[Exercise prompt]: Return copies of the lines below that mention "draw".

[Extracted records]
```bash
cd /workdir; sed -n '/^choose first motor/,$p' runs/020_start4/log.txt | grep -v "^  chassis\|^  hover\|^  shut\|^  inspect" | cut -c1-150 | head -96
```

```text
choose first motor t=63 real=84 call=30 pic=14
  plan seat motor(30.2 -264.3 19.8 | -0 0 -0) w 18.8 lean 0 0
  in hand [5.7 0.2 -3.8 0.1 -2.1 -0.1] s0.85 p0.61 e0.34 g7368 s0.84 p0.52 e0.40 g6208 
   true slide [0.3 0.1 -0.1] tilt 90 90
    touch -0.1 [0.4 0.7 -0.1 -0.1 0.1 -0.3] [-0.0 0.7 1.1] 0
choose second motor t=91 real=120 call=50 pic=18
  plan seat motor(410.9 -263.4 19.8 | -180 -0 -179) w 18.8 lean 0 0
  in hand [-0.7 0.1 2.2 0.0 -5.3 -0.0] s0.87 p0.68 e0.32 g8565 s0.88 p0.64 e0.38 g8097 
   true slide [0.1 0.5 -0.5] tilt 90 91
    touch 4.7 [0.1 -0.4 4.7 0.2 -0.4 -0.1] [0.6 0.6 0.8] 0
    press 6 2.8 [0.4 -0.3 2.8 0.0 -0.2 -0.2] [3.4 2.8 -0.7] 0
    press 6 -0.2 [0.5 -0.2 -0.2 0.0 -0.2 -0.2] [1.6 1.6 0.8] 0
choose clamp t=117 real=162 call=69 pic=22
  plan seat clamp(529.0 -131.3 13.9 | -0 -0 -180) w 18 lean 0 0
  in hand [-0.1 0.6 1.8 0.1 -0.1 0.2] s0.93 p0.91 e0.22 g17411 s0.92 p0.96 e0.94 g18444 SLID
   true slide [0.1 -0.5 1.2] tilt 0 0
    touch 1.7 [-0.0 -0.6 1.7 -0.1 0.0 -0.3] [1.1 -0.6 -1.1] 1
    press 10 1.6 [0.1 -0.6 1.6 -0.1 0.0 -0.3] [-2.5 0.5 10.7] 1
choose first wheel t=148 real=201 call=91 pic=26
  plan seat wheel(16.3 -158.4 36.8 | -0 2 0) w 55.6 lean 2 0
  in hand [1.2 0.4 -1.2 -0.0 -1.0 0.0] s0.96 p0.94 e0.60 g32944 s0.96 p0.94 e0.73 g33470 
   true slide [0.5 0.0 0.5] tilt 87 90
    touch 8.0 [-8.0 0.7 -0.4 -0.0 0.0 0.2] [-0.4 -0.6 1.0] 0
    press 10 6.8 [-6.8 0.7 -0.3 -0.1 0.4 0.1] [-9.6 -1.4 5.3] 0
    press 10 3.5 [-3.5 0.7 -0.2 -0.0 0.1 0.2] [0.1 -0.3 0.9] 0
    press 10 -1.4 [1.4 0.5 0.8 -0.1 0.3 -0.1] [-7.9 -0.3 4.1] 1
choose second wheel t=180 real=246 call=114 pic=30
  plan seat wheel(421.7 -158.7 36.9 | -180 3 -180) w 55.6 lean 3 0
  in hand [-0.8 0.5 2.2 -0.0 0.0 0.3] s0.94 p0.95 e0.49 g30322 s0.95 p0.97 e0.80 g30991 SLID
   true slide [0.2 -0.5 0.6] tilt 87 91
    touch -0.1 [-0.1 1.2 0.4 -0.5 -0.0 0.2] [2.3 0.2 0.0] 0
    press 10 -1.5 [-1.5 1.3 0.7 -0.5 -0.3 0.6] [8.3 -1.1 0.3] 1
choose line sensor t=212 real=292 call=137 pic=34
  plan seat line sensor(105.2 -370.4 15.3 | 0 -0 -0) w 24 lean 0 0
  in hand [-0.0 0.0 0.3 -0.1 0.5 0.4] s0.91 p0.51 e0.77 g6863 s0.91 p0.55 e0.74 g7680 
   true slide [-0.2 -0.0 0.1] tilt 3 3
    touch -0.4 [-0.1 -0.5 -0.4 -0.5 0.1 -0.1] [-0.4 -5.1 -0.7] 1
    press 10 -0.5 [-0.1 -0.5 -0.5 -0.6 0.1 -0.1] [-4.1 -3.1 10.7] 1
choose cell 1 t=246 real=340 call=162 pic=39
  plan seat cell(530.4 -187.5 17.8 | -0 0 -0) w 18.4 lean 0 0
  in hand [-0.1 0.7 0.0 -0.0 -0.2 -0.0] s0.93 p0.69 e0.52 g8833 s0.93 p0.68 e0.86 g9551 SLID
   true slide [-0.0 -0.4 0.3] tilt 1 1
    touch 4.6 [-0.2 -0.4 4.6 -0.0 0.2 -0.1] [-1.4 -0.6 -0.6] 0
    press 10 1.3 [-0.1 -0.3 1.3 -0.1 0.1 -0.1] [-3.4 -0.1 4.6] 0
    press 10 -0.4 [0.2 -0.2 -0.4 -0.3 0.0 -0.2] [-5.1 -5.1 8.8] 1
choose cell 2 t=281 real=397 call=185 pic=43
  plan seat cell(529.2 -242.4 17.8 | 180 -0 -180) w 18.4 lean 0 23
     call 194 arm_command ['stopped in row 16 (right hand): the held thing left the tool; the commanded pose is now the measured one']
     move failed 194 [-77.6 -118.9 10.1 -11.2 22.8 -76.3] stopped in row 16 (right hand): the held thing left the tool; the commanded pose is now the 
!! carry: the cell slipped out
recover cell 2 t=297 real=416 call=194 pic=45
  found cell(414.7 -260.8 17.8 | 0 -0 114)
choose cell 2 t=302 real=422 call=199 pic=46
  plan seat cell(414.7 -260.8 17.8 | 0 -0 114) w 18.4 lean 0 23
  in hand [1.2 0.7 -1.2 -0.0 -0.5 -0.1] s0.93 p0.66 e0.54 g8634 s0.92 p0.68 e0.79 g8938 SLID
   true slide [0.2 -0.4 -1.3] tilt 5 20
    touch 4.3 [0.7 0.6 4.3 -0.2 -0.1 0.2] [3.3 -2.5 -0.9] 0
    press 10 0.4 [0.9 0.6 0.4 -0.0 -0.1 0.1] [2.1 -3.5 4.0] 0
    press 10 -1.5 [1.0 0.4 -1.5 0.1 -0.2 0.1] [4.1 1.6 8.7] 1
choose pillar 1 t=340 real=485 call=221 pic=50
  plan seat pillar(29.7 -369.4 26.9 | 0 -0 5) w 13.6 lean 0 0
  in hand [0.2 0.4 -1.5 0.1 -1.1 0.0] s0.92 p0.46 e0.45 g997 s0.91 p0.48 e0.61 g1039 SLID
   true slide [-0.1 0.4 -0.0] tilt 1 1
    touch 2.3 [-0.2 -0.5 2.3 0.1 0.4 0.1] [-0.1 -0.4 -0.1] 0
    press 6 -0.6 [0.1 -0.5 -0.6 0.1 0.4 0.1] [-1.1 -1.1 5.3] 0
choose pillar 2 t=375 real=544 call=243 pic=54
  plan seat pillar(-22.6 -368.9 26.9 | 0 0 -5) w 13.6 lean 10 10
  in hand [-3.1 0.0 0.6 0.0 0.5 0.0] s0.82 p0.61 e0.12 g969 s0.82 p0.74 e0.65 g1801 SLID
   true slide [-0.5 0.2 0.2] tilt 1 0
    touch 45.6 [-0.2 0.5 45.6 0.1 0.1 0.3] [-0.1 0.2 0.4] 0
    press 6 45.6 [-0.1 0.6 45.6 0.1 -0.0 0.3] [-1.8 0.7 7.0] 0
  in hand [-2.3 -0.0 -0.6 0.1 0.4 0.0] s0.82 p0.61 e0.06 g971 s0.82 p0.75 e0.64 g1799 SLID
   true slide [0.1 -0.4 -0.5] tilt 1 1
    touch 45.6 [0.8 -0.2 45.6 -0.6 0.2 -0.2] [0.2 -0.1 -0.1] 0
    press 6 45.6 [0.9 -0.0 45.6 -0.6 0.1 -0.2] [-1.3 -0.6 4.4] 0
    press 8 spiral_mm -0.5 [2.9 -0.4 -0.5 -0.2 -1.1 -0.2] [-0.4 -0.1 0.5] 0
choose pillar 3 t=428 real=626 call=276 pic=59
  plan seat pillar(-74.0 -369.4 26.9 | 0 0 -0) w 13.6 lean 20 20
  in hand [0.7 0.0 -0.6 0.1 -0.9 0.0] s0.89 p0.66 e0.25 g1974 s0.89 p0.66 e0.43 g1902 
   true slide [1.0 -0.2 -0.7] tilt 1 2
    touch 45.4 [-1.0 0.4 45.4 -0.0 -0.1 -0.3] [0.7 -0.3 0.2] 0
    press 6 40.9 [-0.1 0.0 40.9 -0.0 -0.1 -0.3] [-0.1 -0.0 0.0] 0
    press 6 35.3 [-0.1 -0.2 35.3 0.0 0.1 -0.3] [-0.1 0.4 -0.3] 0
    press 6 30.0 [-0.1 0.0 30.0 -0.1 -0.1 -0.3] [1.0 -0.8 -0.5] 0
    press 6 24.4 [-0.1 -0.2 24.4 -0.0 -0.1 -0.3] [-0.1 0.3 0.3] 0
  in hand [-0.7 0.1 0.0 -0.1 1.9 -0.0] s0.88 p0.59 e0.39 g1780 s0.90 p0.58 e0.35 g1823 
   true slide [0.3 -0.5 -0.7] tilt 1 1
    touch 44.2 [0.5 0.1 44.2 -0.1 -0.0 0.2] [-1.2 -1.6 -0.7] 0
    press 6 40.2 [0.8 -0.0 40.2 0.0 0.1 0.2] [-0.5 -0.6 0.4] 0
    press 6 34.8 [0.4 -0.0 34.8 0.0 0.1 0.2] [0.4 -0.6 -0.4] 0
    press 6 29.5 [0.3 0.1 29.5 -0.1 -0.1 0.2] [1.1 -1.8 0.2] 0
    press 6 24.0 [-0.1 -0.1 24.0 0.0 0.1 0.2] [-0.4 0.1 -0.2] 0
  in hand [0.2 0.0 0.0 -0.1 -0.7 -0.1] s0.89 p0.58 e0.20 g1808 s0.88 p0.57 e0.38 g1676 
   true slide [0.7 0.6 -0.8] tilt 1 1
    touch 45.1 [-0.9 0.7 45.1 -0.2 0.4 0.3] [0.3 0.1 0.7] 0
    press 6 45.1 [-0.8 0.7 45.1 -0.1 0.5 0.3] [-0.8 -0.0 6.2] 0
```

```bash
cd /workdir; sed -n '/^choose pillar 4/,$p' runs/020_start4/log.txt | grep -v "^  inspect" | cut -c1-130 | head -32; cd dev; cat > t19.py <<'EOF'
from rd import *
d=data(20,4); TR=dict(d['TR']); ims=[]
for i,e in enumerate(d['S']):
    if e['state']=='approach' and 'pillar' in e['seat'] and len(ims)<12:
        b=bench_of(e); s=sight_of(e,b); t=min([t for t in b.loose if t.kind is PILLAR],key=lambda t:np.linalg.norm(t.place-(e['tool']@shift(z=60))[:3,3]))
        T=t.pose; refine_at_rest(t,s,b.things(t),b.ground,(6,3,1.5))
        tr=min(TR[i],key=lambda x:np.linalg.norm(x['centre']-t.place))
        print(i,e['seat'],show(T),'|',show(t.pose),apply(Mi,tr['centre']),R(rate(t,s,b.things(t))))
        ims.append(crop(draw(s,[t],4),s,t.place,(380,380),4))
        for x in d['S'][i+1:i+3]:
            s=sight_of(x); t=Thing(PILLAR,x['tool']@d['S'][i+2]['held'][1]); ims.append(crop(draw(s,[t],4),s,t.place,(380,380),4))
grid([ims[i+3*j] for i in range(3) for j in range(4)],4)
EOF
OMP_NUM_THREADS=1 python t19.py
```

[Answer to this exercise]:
        ims.append(crop(draw(s,[t],4),s,t.place,(380,380),4))
            s=sight_of(x); t=Thing(PILLAR,x['tool']@d['S'][i+2]['held'][1]); ims.append(crop(draw(s,[t],4),s,t.place,(380,380),4))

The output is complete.